Time 45 min
Servings 8 tarts
Butter tarts are a Canadian classic and personal favorite. The first official butter tart recipe was published in 1900 in Barrie, ON (in the The Women's Auxiliary of the Royal Victoria Hospital Cookbook, to be precise). It’s a sweet treat that likely shares roots with treacle tarts from the UK, pecan pie from the States, and tarts au sucre, a pie made by French women in Quebec as early as the 1600s.
What You Need
DOUGH
1 pie crust of your choice, rolled out (feel free to use store-bought mini pie shells or pie dough, I won’t tell)
TART FILLING
2/3 cup light brown sugar
1/3 cup corn syrup (or sub maple syrup)
1/4 cup of butter, melted and cooled
3 eggs, beaten
1 tsp white vinegar (optional)
1 tsp of vanilla extract
heavy pinch salt
SPECIAL EQUIPMENT
whisk
muffin tin
How it’s done
1
GET READY
Preheat the oven to 350 F.
2
PREP THE TART SHELLS
Grease a muffin tin, cut the pie dough into 3.5 inch rounds (depending on your muffin tin), and line the greased muffin cups with the dough rounds. Refrigerate your tart shells while you make the filling.
3
MAKE THE FILLING
Whisk together brown sugar, syrup, and butter. Add eggs, vinegar, vanilla, and salt and whisk again.
4
MAKE THE MAGIC HAPPEN
Gently ladle filling into tart shells and bake at 350 F for 22-25 minutes.
5
COOL AND ENJOY
Let cool for 10 minutes and enjoy!
I like my butter tarts less runny and with a hint of vinegar to balance out the sweet, but many people like just the opposite!

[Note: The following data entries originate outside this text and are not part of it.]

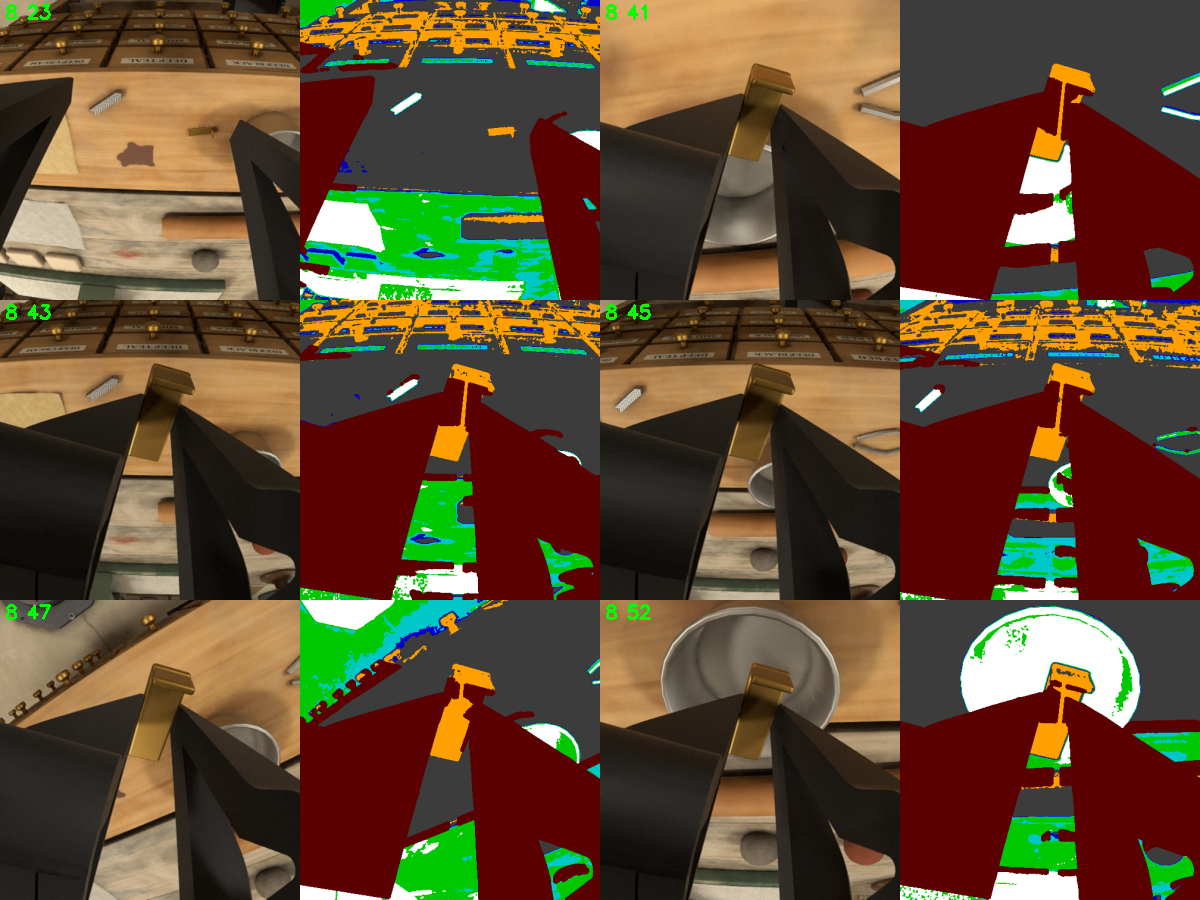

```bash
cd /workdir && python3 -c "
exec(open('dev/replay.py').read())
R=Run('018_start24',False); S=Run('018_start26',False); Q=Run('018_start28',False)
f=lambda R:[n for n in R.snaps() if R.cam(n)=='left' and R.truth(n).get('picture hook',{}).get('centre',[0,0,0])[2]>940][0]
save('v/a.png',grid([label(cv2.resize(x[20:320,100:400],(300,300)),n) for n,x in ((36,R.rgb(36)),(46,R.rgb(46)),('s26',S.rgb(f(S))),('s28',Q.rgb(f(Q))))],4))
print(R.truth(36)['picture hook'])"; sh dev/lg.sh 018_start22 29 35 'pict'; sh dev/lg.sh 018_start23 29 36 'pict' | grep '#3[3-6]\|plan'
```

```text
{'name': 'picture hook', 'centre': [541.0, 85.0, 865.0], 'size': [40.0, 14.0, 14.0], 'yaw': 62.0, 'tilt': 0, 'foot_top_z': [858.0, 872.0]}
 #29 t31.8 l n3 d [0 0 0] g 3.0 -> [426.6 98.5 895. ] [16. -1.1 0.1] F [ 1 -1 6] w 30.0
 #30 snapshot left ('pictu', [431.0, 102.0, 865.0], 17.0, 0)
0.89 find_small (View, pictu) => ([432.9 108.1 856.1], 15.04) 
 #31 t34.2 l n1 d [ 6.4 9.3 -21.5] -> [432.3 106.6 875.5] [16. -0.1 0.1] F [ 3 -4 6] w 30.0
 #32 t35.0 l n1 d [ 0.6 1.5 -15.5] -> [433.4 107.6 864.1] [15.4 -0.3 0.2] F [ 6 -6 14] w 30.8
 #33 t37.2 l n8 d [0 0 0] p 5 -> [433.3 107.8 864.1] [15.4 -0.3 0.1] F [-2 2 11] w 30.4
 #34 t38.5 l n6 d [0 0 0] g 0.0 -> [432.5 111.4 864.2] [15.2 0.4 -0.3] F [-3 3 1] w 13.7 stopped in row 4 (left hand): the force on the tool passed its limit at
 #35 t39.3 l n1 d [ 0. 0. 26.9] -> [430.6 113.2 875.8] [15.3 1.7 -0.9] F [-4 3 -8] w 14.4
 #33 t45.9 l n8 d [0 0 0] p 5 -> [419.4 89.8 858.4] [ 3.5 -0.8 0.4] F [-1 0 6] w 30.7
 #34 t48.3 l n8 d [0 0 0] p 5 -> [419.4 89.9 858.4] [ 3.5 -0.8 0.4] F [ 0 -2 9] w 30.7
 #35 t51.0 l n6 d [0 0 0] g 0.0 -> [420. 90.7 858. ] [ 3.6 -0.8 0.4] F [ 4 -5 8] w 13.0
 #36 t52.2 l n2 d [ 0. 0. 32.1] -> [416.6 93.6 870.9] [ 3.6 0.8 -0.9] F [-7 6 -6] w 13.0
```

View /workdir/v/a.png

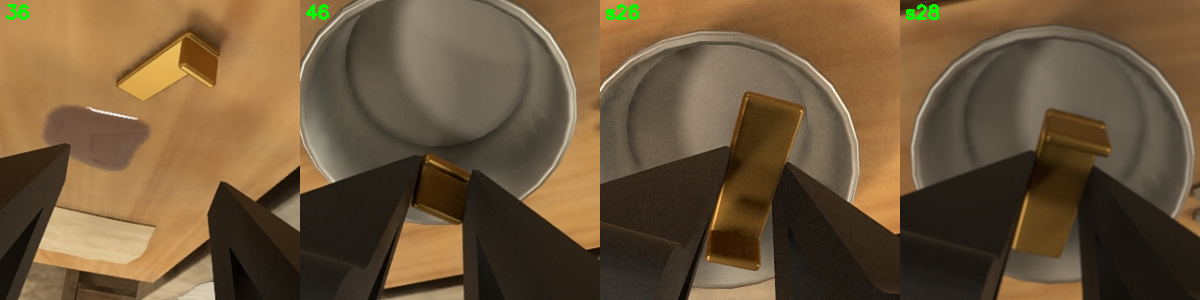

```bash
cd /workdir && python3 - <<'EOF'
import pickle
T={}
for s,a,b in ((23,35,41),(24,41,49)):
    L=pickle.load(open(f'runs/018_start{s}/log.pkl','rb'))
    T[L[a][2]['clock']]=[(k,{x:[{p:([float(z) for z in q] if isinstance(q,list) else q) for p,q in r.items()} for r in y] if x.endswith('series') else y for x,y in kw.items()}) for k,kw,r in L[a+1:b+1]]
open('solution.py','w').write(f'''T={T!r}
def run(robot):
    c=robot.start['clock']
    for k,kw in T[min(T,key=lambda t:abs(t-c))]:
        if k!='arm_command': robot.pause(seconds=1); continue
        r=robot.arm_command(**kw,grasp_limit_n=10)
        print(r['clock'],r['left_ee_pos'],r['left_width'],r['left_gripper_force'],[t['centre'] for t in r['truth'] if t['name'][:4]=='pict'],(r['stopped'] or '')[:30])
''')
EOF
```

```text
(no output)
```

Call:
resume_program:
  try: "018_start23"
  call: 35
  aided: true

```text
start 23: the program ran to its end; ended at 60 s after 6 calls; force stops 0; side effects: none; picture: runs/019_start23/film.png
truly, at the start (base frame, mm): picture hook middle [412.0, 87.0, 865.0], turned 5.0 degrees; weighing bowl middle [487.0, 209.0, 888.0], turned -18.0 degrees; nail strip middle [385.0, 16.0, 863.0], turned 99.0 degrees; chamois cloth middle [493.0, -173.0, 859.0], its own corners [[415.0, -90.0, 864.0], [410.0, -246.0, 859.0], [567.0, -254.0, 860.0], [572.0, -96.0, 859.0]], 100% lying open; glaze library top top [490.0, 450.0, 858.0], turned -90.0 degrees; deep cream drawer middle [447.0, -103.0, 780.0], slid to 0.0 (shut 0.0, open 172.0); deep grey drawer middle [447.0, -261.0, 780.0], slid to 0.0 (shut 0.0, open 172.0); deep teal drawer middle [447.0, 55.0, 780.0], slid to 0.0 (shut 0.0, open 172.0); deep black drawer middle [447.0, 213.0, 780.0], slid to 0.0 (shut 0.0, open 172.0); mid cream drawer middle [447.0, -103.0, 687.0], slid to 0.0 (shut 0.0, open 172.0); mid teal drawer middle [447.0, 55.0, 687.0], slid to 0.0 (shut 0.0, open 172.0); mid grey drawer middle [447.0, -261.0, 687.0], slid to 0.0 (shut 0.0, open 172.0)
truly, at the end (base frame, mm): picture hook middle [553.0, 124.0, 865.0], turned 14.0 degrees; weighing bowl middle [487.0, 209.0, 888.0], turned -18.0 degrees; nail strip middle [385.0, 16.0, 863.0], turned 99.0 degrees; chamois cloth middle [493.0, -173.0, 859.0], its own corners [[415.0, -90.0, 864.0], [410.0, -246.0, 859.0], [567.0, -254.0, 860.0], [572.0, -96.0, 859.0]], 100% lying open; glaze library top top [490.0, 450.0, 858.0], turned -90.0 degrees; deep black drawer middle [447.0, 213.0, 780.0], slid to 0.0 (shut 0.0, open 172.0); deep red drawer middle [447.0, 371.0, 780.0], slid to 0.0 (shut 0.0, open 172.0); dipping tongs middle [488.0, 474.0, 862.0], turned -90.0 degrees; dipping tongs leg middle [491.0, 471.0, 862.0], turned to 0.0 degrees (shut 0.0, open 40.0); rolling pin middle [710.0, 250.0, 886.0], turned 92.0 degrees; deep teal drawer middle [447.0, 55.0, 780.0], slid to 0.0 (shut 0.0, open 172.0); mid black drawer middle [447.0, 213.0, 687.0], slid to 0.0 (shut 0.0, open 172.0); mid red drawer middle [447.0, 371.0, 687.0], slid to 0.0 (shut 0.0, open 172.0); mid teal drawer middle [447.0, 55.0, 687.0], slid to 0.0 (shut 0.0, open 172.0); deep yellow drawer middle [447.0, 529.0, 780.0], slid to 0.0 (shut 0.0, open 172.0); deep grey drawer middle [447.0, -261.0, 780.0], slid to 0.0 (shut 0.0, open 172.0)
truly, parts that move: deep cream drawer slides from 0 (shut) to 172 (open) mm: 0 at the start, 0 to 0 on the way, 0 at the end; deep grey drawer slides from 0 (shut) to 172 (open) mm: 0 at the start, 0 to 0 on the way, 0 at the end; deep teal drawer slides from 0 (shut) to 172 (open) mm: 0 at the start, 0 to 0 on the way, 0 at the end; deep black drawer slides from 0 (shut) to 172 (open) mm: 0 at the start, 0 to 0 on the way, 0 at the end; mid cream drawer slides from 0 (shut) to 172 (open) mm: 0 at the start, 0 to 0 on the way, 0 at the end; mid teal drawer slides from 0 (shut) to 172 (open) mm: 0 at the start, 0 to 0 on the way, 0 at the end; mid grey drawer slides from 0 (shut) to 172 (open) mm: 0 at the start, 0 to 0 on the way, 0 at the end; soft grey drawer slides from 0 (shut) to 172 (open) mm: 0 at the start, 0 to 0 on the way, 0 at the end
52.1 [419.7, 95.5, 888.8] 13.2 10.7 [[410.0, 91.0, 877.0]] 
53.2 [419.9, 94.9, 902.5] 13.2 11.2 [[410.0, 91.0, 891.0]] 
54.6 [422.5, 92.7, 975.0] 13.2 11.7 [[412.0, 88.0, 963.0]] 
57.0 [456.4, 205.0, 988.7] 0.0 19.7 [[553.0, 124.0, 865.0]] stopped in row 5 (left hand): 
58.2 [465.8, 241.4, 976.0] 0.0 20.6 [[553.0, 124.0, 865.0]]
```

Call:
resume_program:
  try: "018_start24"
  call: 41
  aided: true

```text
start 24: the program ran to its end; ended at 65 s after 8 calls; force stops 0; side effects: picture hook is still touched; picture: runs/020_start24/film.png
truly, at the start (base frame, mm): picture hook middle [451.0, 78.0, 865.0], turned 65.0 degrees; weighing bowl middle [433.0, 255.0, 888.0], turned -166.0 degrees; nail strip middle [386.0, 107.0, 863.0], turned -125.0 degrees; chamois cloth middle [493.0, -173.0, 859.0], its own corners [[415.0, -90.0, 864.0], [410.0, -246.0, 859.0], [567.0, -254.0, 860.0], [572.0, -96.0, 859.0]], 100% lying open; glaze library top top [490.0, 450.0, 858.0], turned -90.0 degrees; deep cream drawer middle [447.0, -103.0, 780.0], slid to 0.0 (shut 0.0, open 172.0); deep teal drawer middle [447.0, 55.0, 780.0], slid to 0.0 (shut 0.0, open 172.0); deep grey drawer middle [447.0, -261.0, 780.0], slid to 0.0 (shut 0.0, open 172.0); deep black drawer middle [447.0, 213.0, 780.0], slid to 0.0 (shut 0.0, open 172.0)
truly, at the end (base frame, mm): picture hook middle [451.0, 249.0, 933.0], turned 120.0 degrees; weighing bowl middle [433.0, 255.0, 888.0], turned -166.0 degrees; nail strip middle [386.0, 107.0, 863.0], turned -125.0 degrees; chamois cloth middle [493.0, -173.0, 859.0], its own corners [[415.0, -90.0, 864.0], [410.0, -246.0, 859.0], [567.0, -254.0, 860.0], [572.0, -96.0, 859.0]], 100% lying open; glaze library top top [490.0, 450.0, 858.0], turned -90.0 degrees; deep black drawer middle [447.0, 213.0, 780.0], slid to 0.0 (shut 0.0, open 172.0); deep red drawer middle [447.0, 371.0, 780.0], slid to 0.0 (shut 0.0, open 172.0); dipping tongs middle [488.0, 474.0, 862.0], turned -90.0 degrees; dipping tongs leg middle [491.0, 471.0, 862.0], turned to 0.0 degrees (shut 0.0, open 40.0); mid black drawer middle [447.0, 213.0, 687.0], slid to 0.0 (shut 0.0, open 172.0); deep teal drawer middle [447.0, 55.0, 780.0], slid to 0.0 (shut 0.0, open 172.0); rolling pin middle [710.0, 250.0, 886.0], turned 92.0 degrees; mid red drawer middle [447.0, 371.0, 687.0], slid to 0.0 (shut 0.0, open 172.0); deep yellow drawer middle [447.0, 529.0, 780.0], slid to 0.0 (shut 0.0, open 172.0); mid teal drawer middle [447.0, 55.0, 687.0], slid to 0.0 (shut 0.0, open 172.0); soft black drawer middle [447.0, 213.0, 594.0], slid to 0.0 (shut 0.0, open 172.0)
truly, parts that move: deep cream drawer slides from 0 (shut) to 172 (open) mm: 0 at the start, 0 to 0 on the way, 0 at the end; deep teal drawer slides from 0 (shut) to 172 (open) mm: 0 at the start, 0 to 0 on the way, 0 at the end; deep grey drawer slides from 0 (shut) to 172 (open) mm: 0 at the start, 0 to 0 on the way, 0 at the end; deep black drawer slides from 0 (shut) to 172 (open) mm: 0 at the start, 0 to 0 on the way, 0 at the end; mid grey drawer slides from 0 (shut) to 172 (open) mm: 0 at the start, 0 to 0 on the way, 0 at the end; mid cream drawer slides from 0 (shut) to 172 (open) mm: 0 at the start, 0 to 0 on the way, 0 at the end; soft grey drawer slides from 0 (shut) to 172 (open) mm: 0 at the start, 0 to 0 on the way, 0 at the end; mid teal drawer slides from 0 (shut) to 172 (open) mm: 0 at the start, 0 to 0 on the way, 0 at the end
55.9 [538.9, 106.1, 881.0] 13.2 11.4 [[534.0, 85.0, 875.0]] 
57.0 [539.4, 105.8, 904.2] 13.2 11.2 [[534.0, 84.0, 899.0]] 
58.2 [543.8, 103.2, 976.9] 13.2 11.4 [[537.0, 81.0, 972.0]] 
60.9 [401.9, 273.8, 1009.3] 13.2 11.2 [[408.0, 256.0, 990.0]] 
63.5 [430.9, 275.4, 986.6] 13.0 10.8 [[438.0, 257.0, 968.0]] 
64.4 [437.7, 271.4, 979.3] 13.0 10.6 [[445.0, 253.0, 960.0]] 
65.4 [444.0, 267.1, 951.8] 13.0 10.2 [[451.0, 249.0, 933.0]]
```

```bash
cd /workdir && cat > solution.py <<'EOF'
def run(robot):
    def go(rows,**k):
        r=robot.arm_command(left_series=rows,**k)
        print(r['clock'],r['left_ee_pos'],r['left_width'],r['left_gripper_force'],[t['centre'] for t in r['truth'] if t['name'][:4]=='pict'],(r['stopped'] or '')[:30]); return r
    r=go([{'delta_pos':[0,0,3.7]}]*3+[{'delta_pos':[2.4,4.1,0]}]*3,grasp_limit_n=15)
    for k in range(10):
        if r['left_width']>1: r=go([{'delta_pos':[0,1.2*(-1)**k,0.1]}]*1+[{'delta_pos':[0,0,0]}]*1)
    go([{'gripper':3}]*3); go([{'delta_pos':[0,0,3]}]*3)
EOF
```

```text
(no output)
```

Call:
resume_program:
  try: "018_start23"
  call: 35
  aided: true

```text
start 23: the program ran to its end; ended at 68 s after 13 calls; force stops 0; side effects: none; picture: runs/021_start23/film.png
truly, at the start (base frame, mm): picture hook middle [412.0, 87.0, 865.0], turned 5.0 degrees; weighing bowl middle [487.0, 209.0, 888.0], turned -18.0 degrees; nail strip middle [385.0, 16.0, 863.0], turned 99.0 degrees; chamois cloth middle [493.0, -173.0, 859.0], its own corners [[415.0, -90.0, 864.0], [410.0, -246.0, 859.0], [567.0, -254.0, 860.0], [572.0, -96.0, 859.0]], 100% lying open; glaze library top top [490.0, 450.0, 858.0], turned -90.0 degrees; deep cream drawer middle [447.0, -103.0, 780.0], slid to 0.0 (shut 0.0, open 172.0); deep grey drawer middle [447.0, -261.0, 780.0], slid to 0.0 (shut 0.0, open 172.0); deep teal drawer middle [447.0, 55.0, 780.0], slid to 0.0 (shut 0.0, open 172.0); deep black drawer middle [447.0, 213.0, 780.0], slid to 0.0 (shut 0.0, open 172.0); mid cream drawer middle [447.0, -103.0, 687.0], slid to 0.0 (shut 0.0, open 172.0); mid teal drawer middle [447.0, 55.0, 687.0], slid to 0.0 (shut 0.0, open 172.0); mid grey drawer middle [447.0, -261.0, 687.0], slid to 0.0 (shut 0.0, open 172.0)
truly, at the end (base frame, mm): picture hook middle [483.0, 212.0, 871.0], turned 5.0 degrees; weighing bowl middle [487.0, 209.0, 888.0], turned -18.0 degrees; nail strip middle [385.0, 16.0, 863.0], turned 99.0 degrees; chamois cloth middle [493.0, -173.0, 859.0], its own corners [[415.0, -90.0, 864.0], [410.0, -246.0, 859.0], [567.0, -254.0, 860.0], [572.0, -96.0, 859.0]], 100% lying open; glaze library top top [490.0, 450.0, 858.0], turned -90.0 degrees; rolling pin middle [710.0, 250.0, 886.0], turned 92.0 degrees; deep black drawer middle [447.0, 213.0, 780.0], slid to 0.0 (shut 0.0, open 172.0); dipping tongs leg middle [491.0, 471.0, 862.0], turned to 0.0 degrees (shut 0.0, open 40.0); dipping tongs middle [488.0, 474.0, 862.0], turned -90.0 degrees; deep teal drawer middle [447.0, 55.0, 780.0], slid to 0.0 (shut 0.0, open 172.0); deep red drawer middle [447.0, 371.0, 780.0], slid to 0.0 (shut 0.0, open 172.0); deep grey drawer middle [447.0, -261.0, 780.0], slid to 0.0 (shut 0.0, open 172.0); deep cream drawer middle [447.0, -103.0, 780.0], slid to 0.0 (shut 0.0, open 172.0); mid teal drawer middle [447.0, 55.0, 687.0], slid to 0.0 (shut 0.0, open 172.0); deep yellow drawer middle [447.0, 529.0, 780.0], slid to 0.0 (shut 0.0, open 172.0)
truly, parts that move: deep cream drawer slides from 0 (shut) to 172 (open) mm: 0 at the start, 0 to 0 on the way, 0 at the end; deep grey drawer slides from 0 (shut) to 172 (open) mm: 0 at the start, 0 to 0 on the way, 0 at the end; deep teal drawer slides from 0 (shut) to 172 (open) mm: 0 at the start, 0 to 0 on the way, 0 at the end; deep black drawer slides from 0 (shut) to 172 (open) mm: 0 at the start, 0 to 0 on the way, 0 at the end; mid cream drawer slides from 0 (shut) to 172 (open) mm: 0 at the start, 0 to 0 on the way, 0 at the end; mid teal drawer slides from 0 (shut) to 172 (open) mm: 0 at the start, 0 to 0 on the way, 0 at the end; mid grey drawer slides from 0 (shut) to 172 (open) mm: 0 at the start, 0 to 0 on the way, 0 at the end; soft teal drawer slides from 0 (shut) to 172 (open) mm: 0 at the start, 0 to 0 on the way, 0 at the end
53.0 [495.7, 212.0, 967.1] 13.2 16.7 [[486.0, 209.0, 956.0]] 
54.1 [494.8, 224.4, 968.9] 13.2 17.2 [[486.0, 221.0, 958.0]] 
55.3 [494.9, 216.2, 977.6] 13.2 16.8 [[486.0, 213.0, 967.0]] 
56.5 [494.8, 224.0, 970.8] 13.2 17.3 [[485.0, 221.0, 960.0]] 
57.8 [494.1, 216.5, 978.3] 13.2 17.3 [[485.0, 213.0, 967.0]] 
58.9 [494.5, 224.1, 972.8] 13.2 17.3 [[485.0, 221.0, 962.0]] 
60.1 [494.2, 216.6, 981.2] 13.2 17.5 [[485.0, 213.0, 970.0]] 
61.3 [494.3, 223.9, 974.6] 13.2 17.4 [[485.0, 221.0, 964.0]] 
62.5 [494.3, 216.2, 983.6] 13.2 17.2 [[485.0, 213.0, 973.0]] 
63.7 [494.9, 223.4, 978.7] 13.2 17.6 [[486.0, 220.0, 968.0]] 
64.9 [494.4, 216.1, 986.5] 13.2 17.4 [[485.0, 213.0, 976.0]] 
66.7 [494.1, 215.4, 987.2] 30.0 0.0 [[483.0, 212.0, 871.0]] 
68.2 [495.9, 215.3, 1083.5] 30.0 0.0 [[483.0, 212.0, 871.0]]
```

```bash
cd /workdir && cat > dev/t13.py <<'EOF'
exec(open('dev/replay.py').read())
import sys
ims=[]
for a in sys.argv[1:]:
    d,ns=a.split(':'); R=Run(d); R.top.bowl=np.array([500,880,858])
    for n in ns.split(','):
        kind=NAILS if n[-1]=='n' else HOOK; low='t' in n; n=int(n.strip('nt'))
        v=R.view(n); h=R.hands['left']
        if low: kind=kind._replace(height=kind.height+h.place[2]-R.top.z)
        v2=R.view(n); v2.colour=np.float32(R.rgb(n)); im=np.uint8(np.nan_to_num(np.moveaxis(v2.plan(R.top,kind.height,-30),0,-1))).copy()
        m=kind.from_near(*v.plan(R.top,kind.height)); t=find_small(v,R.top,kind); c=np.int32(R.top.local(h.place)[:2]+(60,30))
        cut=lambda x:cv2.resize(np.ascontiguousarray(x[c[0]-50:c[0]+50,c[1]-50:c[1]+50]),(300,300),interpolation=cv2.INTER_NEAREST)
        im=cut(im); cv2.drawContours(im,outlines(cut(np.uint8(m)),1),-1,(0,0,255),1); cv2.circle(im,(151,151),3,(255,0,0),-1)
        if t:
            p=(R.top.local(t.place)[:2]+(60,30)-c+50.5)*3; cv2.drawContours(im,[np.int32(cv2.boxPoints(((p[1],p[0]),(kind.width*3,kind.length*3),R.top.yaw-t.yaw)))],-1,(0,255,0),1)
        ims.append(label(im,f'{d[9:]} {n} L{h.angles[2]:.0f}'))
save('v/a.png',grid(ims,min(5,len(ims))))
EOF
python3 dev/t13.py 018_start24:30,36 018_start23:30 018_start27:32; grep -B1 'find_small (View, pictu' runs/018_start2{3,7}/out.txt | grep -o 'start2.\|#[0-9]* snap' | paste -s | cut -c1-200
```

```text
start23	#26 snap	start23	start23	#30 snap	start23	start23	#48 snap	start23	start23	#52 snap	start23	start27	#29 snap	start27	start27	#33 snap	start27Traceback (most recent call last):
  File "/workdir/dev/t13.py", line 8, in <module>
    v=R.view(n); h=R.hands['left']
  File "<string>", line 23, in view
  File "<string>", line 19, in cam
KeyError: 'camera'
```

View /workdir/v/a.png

For a runny tart, use 1/2 cup light brown sugar and 1/2 cup corn syrup and one less egg. You can also bake them a little less. And for a full-sweet experience, just skip that vinegar!
EXTRA NOTES
I like my butter tarts less runny and with a hint of vinegar to balance out the sweet, but many people like just the opposite! For a runny tart, use 1/2 cup light brown sugar and 1/2 cup corn syrup and one less egg. You can also bake them a little less. And for a full-sweet experience, just skip that vinegar!
Stay in the loop.
Get monthly-ish emails.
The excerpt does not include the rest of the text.